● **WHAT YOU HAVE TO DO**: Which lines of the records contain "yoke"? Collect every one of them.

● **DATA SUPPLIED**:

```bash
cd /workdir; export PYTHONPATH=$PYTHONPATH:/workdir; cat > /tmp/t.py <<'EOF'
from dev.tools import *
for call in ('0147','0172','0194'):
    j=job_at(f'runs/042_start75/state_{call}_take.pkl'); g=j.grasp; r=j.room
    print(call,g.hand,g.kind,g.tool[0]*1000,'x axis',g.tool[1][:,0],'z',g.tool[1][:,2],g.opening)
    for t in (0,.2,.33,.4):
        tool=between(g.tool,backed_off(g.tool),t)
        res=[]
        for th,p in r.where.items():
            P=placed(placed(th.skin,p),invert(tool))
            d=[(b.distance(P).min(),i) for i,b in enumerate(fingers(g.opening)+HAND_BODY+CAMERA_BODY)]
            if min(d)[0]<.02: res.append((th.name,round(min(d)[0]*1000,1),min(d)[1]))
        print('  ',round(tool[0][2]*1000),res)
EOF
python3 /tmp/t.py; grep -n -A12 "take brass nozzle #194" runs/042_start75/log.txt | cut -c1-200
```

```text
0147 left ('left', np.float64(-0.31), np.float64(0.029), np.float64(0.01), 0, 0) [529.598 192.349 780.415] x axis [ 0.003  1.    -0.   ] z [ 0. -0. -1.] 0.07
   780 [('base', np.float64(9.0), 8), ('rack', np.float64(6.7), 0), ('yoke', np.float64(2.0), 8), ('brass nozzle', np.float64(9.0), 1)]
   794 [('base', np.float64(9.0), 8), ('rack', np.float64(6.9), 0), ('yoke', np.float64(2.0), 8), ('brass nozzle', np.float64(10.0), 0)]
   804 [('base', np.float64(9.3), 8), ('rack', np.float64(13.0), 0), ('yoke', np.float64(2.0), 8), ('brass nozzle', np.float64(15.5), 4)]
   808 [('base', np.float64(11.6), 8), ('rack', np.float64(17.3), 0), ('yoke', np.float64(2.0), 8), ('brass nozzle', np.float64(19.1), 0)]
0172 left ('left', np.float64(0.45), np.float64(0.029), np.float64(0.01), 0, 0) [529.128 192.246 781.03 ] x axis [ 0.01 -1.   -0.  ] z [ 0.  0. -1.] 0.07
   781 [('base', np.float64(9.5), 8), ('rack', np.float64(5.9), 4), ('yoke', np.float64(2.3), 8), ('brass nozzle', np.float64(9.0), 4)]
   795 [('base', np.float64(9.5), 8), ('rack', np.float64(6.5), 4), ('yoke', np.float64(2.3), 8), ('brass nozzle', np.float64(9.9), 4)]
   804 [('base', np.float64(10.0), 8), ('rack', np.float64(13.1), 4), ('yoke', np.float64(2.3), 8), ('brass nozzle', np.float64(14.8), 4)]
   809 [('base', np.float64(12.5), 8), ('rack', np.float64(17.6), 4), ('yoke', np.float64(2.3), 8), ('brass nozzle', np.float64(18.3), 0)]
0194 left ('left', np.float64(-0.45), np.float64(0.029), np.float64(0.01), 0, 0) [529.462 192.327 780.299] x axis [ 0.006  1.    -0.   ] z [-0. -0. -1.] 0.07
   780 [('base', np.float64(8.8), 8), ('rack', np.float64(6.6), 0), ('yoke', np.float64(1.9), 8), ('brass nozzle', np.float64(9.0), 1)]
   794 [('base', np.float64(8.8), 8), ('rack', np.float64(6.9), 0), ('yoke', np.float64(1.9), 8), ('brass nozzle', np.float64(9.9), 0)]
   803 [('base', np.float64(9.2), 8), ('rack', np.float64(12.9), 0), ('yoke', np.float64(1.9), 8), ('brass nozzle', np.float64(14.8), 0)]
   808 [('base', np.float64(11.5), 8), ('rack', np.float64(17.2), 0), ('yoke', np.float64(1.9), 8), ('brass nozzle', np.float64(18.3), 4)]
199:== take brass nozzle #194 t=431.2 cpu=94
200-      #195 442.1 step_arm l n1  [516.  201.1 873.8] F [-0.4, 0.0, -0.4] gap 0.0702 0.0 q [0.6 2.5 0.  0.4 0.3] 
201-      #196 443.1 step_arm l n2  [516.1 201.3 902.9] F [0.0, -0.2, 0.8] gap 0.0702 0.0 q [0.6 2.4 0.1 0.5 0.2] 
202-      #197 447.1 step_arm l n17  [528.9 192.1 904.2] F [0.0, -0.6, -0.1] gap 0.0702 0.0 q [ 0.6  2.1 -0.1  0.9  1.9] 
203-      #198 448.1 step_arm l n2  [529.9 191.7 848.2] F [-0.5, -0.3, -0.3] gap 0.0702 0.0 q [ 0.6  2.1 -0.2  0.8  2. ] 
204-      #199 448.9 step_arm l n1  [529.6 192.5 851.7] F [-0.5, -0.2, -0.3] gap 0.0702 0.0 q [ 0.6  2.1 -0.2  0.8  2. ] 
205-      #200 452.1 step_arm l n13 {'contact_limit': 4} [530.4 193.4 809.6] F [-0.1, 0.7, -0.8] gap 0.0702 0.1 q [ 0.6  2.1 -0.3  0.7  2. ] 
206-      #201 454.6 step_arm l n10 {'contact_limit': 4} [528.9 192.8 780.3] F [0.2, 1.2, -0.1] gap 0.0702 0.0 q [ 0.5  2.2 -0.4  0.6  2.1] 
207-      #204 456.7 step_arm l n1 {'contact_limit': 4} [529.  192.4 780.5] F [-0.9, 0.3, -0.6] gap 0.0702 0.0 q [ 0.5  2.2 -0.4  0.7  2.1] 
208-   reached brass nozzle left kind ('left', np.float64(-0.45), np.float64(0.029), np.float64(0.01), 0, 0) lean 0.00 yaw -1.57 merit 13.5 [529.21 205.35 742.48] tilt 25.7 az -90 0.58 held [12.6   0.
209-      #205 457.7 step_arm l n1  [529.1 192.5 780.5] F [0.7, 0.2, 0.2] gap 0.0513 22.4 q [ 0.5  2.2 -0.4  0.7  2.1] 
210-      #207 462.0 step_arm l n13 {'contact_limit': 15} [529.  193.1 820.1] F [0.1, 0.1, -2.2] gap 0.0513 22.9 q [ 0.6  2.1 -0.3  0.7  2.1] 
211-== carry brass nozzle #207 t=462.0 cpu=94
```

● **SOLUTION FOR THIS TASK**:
   780 [('base', np.float64(9.0), 8), ('rack', np.float64(6.7), 0), ('yoke', np.float64(2.0), 8), ('brass nozzle', np.float64(9.0), 1)]
   794 [('base', np.float64(9.0), 8), ('rack', np.float64(6.9), 0), ('yoke', np.float64(2.0), 8), ('brass nozzle', np.float64(10.0), 0)]
   804 [('base', np.float64(9.3), 8), ('rack', np.float64(13.0), 0), ('yoke', np.float64(2.0), 8), ('brass nozzle', np.float64(15.5), 4)]
   808 [('base', np.float64(11.6), 8), ('rack', np.float64(17.3), 0), ('yoke', np.float64(2.0), 8), ('brass nozzle', np.float64(19.1), 0)]
   781 [('base', np.float64(9.5), 8), ('rack', np.float64(5.9), 4), ('yoke', np.float64(2.3), 8), ('brass nozzle', np.float64(9.0), 4)]
   795 [('base', np.float64(9.5), 8), ('rack', np.float64(6.5), 4), ('yoke', np.float64(2.3), 8), ('brass nozzle', np.float64(9.9), 4)]
   804 [('base', np.float64(10.0), 8), ('rack', np.float64(13.1), 4), ('yoke', np.float64(2.3), 8), ('brass nozzle', np.float64(14.8), 4)]
   809 [('base', np.float64(12.5), 8), ('rack', np.float64(17.6), 4), ('yoke', np.float64(2.3), 8), ('brass nozzle', np.float64(18.3), 0)]
   780 [('base', np.float64(8.8), 8), ('rack', np.float64(6.6), 0), ('yoke', np.float64(1.9), 8), ('brass nozzle', np.float64(9.0), 1)]
   794 [('base', np.float64(8.8), 8), ('rack', np.float64(6.9), 0), ('yoke', np.float64(1.9), 8), ('brass nozzle', np.float64(9.9), 0)]
   803 [('base', np.float64(9.2), 8), ('rack', np.float64(12.9), 0), ('yoke', np.float64(1.9), 8), ('brass nozzle', np.float64(14.8), 0)]
   808 [('base', np.float64(11.5), 8), ('rack', np.float64(17.2), 0), ('yoke', np.float64(1.9), 8), ('brass nozzle', np.float64(18.3), 4)]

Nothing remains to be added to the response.